The only redeeming feature of whole Britannic setup is that it might be cleansed by the long boat borne marine light infantry from Danemark. Here in Murka, what can we get? Freight trains of burrito wrappers, flanked by Lutheran imported simian primitives.

Well… Either those or Yellowstone sneezes.


Comment from I am Spartacus!
Time: December 4, 2014, 4:57 pm

I put the tennis balls at the fots of my walker when I turnt 42.
And never looked back! Comfortable, quiet, and the chartreuse reminds me where I parked.


Comment from Deborah HH
Time: December 4, 2014, 4:59 pm

re: How did I get to this place? Stoaty—what good happy pleasing thing has surprised you the most about living in England?


Comment from Uncle Badger
Time: December 4, 2014, 5:52 pm

Presumably you mean besides me, Deborah? 😉


Comment from Deborah HH
Time: December 4, 2014, 6:42 pm

Darling Uncle Badger—well of course.


Comment from S. Weasel
Time: December 4, 2014, 8:11 pm

Hm. Well, lots of things. First thing that truly surprised me, way back when, is how rural and unspoiled it is away from urban areas.

But the biggest thing, I think, is the sheer amount of wonderful archeological stuff there is laying around, and nobody much cares. Nobody looked into prehistoric Britain at all until the 20th C — and to begin with, it was treasure hunters. They’re only now doing serious science on the ancient circles and barrows.

So if there’s so much of that stuff, untouched, think how much Medieval stuff there is. Let alone Tudor. I had someone say to me today, “oh, my house isn’t all that interesting. It was just built in 1830.”


Comment from Nina
Time: December 5, 2014, 1:38 am

THIS CASTLE IS OLDER THAN MY ENTIRE COUNTRY!!!

Church, house, pub, battlefield, helmet, painting, cobblestone, whatever. It’s almost all older than my entire country (indigenous Americans notwithstanding).

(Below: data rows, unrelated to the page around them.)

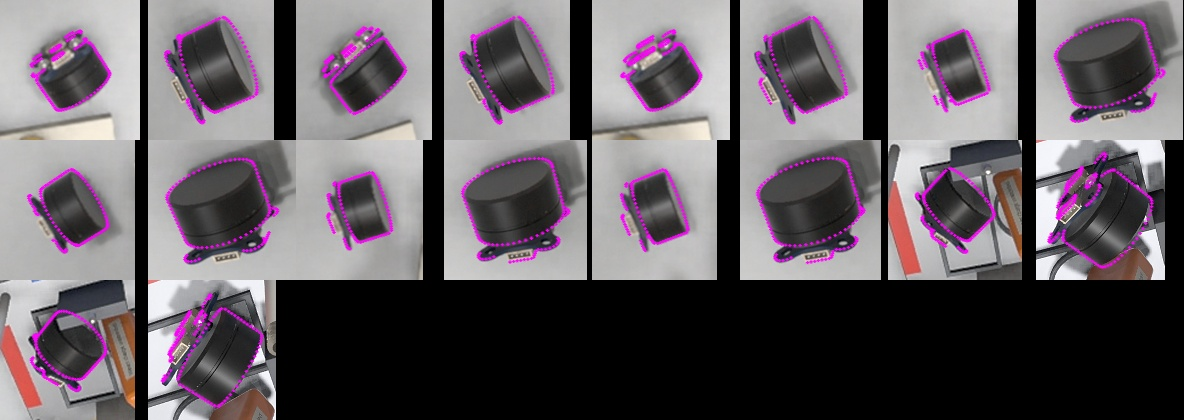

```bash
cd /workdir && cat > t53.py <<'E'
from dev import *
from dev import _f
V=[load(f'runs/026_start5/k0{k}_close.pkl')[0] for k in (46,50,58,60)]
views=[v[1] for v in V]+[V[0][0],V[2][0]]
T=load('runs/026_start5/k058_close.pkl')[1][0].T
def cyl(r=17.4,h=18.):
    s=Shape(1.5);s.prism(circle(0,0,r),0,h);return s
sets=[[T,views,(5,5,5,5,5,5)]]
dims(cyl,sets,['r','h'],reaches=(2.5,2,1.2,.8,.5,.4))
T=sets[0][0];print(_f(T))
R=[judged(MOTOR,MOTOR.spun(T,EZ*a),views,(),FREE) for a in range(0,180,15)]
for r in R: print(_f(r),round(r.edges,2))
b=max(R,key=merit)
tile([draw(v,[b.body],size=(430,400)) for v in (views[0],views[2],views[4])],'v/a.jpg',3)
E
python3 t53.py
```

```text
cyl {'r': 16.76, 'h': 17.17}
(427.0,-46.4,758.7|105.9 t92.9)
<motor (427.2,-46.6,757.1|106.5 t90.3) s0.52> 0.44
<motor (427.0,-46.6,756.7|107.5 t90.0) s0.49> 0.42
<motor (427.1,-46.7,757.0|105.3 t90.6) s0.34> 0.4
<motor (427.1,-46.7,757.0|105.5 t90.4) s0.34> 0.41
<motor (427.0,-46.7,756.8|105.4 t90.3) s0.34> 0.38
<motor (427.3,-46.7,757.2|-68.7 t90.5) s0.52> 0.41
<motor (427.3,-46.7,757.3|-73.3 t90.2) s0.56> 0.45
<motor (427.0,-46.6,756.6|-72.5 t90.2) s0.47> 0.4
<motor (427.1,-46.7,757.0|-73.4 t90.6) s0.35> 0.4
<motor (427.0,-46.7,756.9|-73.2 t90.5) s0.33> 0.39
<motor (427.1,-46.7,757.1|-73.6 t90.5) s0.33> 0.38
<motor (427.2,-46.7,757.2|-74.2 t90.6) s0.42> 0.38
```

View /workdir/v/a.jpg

Comment from I am Operating Rod
Time: December 6, 2014, 4:10 am

I go into Receiver.


Comment from Rich Rostrom
Time: December 6, 2014, 10:10 am

Yeah, Europe is like that. One of my favorite memories from my trip to Italy a few years back was seeing the mini-pyramid in Rome. It was built by a wealthy ancient Roman as his tomb. No fences or anything; it’s just there.

One corner of it bulges out into a street; the curb loops around it.

And Portchester Castle, which I saw on my visit to Britain in 1987.